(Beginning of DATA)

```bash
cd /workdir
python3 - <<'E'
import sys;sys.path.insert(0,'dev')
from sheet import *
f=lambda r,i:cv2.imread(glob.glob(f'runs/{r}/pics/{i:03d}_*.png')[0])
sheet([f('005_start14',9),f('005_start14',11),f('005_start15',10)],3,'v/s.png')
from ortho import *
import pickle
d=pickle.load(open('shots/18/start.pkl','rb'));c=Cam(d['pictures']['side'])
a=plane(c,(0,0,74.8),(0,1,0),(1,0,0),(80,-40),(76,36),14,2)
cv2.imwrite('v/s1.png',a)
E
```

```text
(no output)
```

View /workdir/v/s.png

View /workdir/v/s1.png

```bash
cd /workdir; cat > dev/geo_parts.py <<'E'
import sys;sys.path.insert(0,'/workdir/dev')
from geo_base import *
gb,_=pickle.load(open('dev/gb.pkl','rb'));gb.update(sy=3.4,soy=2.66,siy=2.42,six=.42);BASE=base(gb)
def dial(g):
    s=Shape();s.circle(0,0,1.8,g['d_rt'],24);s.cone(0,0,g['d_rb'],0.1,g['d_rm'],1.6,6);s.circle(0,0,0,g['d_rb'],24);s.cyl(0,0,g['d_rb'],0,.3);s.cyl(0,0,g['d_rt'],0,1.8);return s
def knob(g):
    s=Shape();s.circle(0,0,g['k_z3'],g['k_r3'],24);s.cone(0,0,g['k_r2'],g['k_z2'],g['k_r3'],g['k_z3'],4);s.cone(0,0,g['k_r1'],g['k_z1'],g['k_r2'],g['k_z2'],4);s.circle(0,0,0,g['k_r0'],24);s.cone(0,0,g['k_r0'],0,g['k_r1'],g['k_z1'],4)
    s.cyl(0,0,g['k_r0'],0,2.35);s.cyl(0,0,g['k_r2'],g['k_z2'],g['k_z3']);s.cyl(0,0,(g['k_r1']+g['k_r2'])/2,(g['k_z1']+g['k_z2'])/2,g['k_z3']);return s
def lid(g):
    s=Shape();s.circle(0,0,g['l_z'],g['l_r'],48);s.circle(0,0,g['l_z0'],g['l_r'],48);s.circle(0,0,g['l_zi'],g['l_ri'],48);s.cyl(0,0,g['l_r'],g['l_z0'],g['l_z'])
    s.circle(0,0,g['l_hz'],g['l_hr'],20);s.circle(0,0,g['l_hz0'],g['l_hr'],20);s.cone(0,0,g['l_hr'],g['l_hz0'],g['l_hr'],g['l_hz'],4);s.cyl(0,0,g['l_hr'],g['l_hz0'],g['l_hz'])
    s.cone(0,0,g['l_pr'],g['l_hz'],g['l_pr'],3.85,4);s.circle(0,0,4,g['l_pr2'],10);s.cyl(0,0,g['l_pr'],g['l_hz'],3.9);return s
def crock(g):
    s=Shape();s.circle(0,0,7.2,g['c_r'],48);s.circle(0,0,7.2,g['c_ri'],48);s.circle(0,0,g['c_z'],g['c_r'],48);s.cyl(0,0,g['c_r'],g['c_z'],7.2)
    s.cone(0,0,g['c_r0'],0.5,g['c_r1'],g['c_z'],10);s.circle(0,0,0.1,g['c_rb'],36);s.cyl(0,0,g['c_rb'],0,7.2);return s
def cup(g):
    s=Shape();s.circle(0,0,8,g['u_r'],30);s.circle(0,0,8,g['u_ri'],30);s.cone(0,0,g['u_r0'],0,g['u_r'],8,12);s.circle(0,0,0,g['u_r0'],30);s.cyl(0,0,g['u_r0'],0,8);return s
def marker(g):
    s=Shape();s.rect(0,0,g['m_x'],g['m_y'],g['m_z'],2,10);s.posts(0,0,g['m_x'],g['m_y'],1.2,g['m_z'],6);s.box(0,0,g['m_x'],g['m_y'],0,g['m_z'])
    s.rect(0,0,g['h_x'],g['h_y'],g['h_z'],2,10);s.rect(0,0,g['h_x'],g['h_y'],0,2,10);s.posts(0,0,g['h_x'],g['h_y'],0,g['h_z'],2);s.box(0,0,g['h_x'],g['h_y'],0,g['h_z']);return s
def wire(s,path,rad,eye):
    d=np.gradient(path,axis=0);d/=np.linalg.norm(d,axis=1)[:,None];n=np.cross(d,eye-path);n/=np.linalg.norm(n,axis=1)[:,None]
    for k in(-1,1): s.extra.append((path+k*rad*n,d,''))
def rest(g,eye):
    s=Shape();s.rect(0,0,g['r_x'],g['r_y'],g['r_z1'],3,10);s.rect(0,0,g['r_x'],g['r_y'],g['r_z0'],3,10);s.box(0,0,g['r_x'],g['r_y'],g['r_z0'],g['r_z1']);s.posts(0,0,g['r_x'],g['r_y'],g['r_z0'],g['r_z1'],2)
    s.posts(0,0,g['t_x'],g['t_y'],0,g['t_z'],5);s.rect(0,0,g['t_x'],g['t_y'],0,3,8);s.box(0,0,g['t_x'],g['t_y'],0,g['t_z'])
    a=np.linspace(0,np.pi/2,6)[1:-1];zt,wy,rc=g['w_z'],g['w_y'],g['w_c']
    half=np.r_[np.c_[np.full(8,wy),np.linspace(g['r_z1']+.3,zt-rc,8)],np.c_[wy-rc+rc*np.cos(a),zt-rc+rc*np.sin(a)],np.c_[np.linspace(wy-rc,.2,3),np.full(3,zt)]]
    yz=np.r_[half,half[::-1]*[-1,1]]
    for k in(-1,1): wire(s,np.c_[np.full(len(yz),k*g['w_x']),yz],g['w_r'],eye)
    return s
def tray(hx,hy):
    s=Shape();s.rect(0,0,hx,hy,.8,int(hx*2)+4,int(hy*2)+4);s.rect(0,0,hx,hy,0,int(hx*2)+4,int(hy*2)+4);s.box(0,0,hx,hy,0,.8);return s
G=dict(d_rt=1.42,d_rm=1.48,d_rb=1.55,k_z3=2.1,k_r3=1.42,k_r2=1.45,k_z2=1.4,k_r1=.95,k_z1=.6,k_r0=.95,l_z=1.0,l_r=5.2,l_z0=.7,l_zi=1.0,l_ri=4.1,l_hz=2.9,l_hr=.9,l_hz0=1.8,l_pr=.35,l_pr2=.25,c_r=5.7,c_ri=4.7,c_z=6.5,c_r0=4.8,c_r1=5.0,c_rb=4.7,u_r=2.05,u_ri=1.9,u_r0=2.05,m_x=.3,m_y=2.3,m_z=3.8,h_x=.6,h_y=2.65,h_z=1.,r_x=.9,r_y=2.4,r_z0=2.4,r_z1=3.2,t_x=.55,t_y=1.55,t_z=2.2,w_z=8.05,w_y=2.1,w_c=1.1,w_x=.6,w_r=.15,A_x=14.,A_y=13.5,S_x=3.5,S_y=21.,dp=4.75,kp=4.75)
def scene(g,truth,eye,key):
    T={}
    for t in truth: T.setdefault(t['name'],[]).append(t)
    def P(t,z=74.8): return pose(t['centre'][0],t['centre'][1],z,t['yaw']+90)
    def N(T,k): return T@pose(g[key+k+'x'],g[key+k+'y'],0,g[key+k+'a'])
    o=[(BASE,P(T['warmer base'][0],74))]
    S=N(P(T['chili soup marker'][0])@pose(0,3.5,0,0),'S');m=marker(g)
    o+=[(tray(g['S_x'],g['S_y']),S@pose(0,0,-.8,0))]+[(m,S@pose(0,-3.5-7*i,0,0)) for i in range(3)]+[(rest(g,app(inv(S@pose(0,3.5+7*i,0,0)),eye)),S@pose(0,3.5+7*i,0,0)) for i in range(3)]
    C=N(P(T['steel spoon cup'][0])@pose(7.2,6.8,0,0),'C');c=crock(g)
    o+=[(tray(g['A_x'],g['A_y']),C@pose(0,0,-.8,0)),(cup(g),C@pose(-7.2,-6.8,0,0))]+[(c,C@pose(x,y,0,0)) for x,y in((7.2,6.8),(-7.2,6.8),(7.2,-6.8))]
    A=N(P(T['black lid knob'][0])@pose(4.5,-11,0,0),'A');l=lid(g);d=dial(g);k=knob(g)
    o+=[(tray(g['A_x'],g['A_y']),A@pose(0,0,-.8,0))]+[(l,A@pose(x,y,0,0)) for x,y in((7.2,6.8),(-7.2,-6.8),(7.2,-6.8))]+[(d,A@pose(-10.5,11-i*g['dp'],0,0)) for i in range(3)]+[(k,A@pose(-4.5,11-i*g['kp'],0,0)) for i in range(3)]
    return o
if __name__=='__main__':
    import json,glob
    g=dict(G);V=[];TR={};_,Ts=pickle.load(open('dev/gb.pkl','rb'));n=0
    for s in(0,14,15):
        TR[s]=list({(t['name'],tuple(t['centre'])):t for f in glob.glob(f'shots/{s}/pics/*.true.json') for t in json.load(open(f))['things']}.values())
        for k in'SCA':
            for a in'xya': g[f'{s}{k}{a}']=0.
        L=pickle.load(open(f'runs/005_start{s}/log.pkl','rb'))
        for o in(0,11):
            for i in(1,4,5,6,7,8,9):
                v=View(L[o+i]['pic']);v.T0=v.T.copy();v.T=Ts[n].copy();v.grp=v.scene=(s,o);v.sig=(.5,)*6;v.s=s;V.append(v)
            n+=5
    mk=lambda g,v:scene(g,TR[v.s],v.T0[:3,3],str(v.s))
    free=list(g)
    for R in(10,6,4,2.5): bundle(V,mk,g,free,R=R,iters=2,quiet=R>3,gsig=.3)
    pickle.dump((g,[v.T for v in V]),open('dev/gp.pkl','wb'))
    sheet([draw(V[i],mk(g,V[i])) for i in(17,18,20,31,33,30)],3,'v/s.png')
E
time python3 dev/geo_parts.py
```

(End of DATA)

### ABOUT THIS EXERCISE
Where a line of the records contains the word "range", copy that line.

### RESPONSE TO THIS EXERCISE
    o+=[(tray(g['S_x'],g['S_y']),S@pose(0,0,-.8,0))]+[(m,S@pose(0,-3.5-7*i,0,0)) for i in range(3)]+[(rest(g,app(inv(S@pose(0,3.5+7*i,0,0)),eye)),S@pose(0,3.5+7*i,0,0)) for i in range(3)]
    o+=[(tray(g['A_x'],g['A_y']),A@pose(0,0,-.8,0))]+[(l,A@pose(x,y,0,0)) for x,y in((7.2,6.8),(-7.2,-6.8),(7.2,-6.8))]+[(d,A@pose(-10.5,11-i*g['dp'],0,0)) for i in range(3)]+[(k,A@pose(-4.5,11-i*g['kp'],0,0)) for i in range(3)]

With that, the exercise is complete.